In her latest column, Rep. Cynthia Davis, R-O'Fallon shares her thoughts on the H1N1 virus:
I like my school district. Here I am standing in front of their sign that announces the anticipated vaccination event was cancelled. The school district was going to host a flu shot clinic, but could not get the vaccines. Some of my constituents are asking me questions about the process. Beyond this being an interesting study of supply and demand, here are my thoughts:
I think I’m one of those who are immune to the virus. That’s good because I shake a lot of hands. I never really worried about getting either the flu or the vaccine, although I realize many of my constituents are very concerned. People have been getting sick since sin entered the world. Germs spread far and fast. This one was remarkable because of media attention received. Usually we don’t know from where a virus originated, and complications are simply treated with antibiotics.
Here are some facts to consider:
1.) Don’t worry about what you call it. We all know that it is referred to as both “The Swine Flu” and “H1N1”. I am not at all concerned that the readers of my report go out and shoot their hogs or will think they can get the swine flu from eating pork.

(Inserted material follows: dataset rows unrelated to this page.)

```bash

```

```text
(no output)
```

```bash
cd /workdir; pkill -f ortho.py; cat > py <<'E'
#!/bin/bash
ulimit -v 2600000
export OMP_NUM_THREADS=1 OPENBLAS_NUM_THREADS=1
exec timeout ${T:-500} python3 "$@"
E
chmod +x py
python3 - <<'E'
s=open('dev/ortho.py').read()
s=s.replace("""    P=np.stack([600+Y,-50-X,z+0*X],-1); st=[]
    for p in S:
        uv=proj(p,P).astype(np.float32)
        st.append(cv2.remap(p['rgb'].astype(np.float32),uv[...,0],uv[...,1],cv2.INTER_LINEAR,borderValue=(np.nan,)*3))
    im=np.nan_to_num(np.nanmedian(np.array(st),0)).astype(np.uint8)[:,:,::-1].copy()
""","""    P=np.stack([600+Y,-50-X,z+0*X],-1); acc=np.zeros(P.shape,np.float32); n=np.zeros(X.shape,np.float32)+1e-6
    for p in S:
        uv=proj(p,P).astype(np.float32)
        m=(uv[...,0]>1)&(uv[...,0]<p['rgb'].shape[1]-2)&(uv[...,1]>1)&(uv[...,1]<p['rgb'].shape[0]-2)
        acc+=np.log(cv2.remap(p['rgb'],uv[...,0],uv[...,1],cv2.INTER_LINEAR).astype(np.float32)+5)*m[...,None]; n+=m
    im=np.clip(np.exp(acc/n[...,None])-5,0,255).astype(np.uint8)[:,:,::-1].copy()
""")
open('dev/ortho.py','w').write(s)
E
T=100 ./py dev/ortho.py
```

2.) While it is true that this flu is highly contagious, it is not virulent. Experts are saying it is actually milder than the regular seasonal flu. You can scare a lot of people with statistics, but the reality is that people die in our country every day from many different causes, so those numbers are deceiving. It would be more helpful if the statistics were broken down by the complications from which they die rather than just calling it the flu. The majority of those who have died had underlying high-risk medical conditions before they got the flu.
3.) It is not the job of the government or the schools to provide vaccines. Schools are educational institutions, not health institutions. The ones that have offered vaccinations were trying to be helpful, but ultimately this decision should be worked out between you and your doctor. The Fort Zumwalt, Francis Howell and Wentzville School Districts have been helpful in offering their facilities as vaccination clinics. Link here to read what our school districts are doing to secure H1N1 vaccines.
4.) A lesson in reverse psychology: Since they acted like there would not be enough vaccines, there was more demand than usual. If the government had implemented a mandatory vaccination program where everybody would be forced to get it, fewer may have wanted one. I will not join those who are bashing our government or calling them inept because of the availability impediments. The drug companies are doing all they can to make these vaccines.
5.) If you get the flu, it will most likely give you more immunity when a similar virus comes around again. The reason I didn’t get the flu while everyone around me was getting it probably was because I had the version that went around in the 70’s. I am going to pass on my vaccination so that someone elderly or with a weaker immune system can have mine.
6.) Plenty of the vaccine is on its way, although many states are reporting to be past the peak of people coming down with this flu. The State of Missouri has set up a toll free phone line to answer your questions: 1-877-FLU-4141.